Il primo prezzo dell’energia da solare riportato nell’articolo di Our World in Data risale, infatti, all'anno 1956, quando il costo di un solo Watt era equivalente ai 1.865 dollari del 2019. Se pensiamo che oggi un singolo pannello installato sul tetto di una casa produce circa 320 Watt di potenza, significa che al prezzo del 1956 costerebbe 596.800 dollari (più di mezzo milione di dollari). Un costo particolarmente oneroso, dovuto ai più moderni e sofisticati processi industriali di allora: si trattava, infatti, di un genere di tecnologia che veniva impiegata in USA e in URSS per fornire elettricità ai satelliti nello spazio, il primo dei quali fu Vanguard I nel 1958.

La crescente domanda ha tuttavia innescato negli anni un incremento di produzione che, oltre a un miglioramento dell’efficienza tecnologica, ha portato a un conseguente calo dei prezzi, che a sua volta ha prodotto un aumento della domanda.

Rendere la tecnologia a basse emissioni di carbonio a buon mercato è un obiettivo politico che non solo riduce le emissioni nel proprio paese, ma ovunque, in quanto nei prossimi anni la maggiore crescita di domanda non proverrà dai paesi sviluppati, ma da quelli in via di sviluppo. Al buon prezzo dovrà anche aggiungersi un discreto aumento dell’efficienza dei materiali utilizzati e delle tecniche di conversione in energia elettrica.
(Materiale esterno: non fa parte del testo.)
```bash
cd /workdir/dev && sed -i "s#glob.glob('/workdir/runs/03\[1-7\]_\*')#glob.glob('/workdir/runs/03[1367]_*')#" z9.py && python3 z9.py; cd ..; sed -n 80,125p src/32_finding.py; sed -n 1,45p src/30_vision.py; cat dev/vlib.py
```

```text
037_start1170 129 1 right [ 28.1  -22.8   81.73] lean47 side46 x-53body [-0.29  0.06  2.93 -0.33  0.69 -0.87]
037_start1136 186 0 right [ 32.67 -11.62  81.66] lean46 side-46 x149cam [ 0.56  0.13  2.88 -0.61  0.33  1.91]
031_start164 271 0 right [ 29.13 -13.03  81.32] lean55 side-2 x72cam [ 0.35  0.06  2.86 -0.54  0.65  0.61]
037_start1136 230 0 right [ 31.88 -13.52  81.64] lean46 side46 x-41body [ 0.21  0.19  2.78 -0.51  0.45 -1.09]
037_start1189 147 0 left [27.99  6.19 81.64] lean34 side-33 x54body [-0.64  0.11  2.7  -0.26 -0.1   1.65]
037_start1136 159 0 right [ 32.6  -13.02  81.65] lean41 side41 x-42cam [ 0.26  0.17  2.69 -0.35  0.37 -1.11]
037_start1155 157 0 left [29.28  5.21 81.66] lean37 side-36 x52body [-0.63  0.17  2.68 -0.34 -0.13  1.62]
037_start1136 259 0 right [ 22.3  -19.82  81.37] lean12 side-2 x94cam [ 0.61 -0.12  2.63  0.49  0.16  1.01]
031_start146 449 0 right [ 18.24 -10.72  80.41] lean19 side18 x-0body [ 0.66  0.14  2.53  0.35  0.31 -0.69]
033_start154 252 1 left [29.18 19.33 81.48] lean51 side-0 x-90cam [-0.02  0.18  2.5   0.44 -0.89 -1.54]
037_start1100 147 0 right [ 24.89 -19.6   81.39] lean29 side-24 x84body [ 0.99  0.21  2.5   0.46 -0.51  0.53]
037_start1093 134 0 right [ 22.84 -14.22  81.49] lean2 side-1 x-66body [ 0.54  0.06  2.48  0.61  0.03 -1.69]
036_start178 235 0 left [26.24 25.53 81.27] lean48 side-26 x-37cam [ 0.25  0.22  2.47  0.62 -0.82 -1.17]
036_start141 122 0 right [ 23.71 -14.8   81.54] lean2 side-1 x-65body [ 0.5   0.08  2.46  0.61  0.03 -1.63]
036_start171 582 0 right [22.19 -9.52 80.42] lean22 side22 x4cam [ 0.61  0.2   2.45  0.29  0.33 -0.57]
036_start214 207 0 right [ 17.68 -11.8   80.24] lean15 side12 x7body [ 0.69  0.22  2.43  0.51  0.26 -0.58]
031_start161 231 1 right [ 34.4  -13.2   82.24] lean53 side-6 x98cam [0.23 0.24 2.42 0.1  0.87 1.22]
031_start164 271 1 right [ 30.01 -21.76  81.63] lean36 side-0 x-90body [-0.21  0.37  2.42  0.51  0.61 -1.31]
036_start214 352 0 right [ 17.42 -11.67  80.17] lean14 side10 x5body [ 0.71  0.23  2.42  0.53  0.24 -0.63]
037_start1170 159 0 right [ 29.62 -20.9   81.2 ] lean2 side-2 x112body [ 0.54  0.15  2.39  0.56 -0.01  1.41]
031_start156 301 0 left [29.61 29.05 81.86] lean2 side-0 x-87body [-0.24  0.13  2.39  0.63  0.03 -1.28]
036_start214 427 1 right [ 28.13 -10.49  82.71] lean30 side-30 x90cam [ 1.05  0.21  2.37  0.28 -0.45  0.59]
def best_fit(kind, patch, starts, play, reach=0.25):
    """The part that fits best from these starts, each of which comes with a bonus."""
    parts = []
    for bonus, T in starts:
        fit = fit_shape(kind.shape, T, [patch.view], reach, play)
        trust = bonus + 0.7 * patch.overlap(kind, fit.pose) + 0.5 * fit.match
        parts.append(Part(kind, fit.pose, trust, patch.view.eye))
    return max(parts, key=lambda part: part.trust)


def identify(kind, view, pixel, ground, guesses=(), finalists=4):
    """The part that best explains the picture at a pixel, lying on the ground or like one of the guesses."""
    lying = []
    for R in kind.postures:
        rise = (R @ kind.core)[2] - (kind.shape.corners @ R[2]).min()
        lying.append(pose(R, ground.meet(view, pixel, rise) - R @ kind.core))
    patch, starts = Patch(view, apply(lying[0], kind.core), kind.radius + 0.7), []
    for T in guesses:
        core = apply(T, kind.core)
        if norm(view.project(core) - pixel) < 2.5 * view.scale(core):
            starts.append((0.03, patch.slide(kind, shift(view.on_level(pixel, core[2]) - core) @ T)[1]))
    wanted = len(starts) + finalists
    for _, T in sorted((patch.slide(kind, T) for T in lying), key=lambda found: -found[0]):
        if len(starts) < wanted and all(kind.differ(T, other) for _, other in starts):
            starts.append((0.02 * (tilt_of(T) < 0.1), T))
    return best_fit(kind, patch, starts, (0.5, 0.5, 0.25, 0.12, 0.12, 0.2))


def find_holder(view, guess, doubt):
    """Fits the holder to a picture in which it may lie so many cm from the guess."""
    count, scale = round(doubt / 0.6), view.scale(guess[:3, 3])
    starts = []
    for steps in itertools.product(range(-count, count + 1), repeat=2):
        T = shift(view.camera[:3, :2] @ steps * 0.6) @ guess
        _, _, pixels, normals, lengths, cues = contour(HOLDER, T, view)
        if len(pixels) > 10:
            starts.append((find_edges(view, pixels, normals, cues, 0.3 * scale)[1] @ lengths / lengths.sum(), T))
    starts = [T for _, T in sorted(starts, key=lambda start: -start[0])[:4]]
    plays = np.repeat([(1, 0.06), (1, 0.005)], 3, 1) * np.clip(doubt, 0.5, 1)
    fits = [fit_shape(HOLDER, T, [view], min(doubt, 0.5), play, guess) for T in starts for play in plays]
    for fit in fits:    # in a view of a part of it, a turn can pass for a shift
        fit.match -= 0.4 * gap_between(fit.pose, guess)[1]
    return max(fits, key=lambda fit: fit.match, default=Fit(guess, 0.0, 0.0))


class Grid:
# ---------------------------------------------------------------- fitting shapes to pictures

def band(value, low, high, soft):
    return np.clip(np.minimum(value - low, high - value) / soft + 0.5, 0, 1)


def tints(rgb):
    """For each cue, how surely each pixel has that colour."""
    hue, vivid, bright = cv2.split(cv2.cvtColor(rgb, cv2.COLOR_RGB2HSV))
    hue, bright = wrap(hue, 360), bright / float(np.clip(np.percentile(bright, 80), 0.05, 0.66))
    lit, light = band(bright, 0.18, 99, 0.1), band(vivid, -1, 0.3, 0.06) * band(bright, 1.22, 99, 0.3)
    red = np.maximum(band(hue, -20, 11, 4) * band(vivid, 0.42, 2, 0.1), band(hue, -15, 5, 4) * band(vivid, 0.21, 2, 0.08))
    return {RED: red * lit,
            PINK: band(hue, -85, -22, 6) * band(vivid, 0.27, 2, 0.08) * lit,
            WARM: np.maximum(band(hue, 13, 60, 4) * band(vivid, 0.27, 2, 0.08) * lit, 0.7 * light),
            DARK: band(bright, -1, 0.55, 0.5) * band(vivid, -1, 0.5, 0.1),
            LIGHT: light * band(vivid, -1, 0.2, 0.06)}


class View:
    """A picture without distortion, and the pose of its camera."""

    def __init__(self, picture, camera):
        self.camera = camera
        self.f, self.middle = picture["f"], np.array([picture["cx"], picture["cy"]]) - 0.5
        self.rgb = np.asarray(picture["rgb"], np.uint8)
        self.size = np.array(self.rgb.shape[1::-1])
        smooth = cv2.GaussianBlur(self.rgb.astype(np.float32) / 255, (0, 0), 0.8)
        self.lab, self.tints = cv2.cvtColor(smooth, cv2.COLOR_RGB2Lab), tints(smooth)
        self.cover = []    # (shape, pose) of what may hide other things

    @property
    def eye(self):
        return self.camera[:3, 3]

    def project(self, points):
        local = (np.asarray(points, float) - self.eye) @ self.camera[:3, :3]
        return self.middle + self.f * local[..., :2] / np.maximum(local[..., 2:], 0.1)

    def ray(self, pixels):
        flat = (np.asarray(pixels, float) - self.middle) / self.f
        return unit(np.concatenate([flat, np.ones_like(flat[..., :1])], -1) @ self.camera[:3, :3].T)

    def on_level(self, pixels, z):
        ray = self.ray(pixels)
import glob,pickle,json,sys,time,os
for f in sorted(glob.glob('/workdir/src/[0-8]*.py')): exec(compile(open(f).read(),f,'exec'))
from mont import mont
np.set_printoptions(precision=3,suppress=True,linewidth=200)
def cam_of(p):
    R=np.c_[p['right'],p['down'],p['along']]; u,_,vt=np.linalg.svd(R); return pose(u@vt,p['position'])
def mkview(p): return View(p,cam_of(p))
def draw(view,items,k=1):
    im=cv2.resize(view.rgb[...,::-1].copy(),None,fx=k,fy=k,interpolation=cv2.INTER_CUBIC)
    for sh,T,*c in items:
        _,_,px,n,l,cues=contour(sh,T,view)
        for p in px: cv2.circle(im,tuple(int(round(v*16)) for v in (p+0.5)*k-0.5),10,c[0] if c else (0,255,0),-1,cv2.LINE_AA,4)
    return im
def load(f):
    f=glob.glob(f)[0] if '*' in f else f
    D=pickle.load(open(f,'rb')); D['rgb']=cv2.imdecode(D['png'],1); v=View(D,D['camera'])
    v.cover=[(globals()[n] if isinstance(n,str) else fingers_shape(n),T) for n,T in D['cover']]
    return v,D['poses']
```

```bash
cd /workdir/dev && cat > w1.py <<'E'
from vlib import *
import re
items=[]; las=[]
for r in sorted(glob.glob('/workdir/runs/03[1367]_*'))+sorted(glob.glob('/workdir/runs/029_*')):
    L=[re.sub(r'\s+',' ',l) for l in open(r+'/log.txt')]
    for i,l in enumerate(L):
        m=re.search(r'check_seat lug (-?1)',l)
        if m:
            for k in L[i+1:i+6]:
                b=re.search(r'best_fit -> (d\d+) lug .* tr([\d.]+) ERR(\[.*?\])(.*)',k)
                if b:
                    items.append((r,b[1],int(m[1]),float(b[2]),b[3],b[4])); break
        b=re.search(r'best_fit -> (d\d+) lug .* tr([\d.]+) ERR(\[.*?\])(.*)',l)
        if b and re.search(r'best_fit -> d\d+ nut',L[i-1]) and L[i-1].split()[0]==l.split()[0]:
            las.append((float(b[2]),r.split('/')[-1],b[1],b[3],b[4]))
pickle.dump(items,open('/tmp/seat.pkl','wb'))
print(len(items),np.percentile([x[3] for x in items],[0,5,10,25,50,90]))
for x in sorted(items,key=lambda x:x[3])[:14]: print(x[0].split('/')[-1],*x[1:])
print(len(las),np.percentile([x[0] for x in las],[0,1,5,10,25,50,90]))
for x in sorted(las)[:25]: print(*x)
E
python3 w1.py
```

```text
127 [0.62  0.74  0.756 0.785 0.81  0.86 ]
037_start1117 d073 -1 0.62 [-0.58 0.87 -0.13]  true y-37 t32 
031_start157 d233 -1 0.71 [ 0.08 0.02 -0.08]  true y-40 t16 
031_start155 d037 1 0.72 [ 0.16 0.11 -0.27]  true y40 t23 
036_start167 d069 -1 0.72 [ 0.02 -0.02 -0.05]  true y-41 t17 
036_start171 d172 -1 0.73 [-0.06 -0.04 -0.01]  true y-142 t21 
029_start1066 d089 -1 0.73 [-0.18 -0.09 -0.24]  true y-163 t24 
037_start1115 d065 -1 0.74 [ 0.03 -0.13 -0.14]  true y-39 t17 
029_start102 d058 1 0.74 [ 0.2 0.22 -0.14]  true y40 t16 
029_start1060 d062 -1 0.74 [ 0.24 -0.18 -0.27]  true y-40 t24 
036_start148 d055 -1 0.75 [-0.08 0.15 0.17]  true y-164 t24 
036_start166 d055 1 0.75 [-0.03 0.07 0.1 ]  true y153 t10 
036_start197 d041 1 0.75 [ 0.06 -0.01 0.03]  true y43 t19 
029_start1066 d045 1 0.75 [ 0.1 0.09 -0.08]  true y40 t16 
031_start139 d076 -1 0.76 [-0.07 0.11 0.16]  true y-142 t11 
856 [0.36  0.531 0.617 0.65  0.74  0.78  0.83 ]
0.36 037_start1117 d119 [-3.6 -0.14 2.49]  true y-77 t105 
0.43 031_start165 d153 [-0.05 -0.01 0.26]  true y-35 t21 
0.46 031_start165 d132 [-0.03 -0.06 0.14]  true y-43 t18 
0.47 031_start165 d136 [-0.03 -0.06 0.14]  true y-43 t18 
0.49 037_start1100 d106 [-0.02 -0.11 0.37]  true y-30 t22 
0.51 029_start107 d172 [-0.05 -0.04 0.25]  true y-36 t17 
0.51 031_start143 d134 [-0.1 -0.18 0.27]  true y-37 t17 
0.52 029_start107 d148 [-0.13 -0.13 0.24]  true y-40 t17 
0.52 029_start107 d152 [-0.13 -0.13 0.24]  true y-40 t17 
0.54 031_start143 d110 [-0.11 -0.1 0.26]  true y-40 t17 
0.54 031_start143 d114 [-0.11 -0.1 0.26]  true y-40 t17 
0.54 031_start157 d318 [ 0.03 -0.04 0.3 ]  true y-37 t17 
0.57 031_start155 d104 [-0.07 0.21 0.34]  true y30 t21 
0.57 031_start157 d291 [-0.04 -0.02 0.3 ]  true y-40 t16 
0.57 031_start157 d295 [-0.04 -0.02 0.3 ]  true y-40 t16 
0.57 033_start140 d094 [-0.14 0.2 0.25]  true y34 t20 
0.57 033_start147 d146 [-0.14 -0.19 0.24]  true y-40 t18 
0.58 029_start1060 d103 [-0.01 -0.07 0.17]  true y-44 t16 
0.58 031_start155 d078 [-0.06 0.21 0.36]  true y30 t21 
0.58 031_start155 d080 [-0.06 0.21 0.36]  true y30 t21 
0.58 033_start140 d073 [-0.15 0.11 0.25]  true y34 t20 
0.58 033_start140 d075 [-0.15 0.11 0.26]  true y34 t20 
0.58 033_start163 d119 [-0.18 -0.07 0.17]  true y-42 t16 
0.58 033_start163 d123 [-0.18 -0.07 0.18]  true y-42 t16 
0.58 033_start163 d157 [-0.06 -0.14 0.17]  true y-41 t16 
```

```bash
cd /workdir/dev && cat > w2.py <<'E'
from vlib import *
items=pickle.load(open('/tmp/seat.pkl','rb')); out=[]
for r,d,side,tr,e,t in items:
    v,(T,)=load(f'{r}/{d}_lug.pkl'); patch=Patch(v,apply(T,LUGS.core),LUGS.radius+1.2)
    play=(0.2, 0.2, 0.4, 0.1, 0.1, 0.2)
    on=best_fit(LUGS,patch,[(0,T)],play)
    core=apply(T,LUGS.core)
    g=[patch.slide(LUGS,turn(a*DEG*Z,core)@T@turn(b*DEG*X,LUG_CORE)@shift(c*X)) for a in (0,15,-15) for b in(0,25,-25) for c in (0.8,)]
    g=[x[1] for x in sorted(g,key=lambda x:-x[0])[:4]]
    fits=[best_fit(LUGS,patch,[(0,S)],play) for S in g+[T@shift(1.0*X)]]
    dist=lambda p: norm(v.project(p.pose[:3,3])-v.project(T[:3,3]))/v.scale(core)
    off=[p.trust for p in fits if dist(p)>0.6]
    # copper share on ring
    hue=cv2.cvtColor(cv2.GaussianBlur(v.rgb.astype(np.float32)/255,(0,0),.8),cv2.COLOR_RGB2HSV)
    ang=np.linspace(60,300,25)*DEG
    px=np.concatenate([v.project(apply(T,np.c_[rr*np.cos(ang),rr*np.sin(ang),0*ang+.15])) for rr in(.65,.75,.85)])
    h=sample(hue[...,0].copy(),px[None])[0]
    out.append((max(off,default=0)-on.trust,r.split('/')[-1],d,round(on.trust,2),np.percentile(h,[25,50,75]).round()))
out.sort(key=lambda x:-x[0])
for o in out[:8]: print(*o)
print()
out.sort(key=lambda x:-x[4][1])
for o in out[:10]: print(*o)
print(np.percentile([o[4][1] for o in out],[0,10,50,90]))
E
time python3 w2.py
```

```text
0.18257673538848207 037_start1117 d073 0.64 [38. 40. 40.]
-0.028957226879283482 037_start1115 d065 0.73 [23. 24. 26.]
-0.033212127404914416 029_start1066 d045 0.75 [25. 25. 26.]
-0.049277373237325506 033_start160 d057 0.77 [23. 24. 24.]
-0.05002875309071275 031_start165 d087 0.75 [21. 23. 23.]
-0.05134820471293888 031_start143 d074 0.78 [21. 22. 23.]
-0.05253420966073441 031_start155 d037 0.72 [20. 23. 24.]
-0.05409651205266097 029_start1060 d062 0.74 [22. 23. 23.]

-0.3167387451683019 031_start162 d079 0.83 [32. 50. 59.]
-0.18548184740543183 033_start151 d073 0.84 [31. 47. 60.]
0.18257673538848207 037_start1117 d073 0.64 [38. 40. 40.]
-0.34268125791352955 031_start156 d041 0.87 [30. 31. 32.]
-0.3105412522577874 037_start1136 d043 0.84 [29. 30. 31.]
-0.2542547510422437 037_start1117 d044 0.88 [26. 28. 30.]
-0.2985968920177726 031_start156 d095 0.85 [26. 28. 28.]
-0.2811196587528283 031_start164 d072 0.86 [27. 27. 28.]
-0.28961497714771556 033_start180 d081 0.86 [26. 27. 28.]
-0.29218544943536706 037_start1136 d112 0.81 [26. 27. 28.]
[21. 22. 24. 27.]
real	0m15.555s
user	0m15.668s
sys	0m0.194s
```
Un problema che richiede ulteriore progresso tecnologico.

Impianti tecnologicamente sofisticati richiedono tuttavia del personale preparato, in grado di gestire l’inevitabile complessità tecnologica, e, come già detto, costi di esercizio relativamente bassi. Potrebbe voler dire che l’utilizzo di tecnologie avanzate e la mancata necessità di estrarre e affinare la materia prima portino a una diminuzione della forza-lavoro? In altre parole, potremmo raggiungere il paradosso teorizzato da Karl Marx? Figlio di altri tempi, certo, ma le contraddizioni di cui parlava erano proprio legate al progresso tecnologico: per aumentare la produttività, il sistema capitalista avrebbe investito sempre di più in tecnologia, necessitando sempre meno di forza-lavoro, che tuttavia è l’unica fonte che produce plusvalore, e così facendo il sistema avrebbe progressivamente diminuito il profitto. Al di là della provocazione, è seria la riflessione da fare sulle scelte socioeconomiche che dovranno accompagnare una giusta e necessaria transizione energetica.

Ultimo ma non da ultimo, dovremo tenere conto anche della conversione dell’intera rete di distribuzione energetica, assicurarne il potenziamento in certe zone, garantire le interconnessioni fra paesi e chiederci cosa comporterebbe sul mercato mondiale una «generazione distribuita». Se la volontà fosse quella di mantenerla centralizzata, cioè di prevedere comunque la realizzazione di grandi centrali che vendono e distribuiscono l’energia proprio come adesso, i mercati sarebbero, con ogni probabilità, in grado di superare la transizione senza eccessivi sconvolgimenti: si pensi al gigante Shell, il cui nuovo piano consiste nella riduzione dei costi di produzione di gas e petrolio e concentrarsi sul mercato dell'energia rinnovabile ed elettrica; o a Eni, il cui progetto è non solo quello di riconvertire le relative infrastrutture per la cattura e lo stoccaggio permanente della CO2, ma anche di sviluppare nuove tecnologie per le energie rinnovabilie. In altre parole, con la preparazione alla transizione energetica delle grandi compagnie di petrolio e gas, l’ambiente diventa il nuovo dominio di profitto per il capitalismo finanziario.

Se, invece, optassimo per una «generazione distribuita», cioè non più grandi centrali collegate a grandi reti, ma una moltitudine di piccole e medie unità produttive distribuite sul territorio, a basso voltaggio e direttamente collegate all’utenza finale, un tale passaggio risulterebbe una totale rivoluzione per il mercato mondiale. Ci troviamo di fronte a un cambiamento epocale, un passaggio che non ha precedenti e che deve generare domande e trovare risposte. Una transizione energetica indispensabile per noi e per il sistema terra, che richiederà un cambio di paradigma.